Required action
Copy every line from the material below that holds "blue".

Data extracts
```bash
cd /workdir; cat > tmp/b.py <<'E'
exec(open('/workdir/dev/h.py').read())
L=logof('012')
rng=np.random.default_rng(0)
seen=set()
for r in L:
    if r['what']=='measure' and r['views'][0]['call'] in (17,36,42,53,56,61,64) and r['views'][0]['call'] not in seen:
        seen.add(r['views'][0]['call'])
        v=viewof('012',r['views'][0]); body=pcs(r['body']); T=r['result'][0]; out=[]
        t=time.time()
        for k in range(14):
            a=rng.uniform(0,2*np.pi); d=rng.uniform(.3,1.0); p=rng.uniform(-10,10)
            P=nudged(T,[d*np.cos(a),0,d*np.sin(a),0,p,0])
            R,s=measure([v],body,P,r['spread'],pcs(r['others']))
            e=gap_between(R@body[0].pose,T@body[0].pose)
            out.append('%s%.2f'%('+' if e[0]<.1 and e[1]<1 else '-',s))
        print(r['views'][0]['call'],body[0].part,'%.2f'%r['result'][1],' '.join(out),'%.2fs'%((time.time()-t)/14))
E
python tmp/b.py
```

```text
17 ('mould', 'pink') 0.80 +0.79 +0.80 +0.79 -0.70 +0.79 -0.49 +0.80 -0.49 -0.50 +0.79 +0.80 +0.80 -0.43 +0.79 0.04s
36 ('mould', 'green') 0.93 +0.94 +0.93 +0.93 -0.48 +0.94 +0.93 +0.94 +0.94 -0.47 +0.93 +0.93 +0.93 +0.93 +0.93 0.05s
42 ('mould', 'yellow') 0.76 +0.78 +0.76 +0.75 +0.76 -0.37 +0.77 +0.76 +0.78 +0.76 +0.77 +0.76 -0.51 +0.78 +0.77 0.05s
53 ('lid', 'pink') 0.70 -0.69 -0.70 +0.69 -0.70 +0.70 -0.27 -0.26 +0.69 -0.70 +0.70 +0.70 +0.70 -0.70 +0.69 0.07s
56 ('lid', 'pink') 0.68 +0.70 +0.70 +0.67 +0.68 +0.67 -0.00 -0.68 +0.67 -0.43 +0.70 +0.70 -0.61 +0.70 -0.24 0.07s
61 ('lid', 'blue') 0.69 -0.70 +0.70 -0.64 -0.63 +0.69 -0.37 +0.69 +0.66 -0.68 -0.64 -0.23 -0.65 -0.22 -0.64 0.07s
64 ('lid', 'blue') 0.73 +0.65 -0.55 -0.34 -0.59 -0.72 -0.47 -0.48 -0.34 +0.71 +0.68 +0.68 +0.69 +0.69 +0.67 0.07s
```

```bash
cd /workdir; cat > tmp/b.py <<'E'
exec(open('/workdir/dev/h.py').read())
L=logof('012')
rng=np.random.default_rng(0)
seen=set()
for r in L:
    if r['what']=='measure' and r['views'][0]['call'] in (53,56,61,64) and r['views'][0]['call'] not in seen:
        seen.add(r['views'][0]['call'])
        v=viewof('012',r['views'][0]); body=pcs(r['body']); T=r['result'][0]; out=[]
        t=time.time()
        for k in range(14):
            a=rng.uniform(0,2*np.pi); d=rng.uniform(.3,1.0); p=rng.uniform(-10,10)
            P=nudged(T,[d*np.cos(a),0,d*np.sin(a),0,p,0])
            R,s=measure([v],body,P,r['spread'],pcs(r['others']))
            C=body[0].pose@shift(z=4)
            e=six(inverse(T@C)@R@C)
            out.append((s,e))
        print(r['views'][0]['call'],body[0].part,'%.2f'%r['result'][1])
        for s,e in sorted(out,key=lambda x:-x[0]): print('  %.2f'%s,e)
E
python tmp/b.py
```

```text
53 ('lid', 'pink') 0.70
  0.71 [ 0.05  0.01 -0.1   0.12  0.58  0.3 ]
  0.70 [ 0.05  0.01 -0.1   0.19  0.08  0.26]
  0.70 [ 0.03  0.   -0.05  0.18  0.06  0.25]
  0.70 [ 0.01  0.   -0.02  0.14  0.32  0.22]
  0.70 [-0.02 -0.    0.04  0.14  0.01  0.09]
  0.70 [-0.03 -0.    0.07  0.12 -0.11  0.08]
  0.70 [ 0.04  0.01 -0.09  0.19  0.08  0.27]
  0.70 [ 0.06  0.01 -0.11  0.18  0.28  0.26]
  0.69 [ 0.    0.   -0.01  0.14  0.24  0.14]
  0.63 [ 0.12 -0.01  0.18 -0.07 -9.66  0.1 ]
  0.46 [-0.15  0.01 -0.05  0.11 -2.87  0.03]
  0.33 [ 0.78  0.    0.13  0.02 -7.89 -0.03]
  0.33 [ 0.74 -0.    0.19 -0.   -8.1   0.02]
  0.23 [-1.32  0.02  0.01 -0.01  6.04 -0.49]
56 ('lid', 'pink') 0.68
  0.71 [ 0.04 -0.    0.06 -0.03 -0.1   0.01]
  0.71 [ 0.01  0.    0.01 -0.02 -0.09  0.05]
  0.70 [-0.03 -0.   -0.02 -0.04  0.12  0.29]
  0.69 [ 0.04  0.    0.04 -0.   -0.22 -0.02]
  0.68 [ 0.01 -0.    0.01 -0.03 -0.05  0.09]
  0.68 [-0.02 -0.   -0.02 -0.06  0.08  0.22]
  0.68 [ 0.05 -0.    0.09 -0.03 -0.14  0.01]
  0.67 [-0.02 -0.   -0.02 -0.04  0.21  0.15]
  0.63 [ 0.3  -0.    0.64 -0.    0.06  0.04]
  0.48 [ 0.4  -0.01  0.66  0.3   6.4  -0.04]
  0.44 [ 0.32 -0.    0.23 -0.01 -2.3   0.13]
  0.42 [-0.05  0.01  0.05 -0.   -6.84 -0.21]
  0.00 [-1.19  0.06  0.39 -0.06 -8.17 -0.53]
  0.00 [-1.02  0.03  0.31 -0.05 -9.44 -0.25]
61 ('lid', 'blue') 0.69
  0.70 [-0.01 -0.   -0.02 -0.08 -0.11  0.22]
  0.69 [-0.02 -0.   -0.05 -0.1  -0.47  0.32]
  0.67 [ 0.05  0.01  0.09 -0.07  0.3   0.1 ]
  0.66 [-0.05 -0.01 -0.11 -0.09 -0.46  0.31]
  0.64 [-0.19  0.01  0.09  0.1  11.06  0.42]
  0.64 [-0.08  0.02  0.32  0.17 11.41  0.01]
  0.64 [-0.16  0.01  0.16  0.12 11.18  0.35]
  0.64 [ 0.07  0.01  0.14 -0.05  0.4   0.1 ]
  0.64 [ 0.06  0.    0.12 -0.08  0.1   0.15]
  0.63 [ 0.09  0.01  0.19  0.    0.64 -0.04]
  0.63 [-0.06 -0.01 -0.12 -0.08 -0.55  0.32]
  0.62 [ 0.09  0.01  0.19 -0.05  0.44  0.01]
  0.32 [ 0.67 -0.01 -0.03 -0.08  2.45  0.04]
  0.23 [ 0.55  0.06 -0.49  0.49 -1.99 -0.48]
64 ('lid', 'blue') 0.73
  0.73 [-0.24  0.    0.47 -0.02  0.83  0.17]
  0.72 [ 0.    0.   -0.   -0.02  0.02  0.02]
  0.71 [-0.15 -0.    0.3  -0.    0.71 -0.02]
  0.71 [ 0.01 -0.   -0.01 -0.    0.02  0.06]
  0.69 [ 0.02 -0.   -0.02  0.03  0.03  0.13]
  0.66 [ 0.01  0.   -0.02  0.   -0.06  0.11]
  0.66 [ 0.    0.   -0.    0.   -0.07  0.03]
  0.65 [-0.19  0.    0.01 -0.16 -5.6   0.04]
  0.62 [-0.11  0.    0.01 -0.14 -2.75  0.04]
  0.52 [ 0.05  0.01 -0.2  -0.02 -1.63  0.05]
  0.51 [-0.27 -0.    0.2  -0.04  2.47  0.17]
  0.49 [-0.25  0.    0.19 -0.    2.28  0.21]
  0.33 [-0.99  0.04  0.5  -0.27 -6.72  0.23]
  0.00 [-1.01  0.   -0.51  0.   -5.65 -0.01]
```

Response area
61 ('lid', 'blue') 0.69 -0.70 +0.70 -0.64 -0.63 +0.69 -0.37 +0.69 +0.66 -0.68 -0.64 -0.23 -0.65 -0.22 -0.64 0.07s
64 ('lid', 'blue') 0.73 +0.65 -0.55 -0.34 -0.59 -0.72 -0.47 -0.48 -0.34 +0.71 +0.68 +0.68 +0.69 +0.69 +0.67 0.07s
61 ('lid', 'blue') 0.69
64 ('lid', 'blue') 0.73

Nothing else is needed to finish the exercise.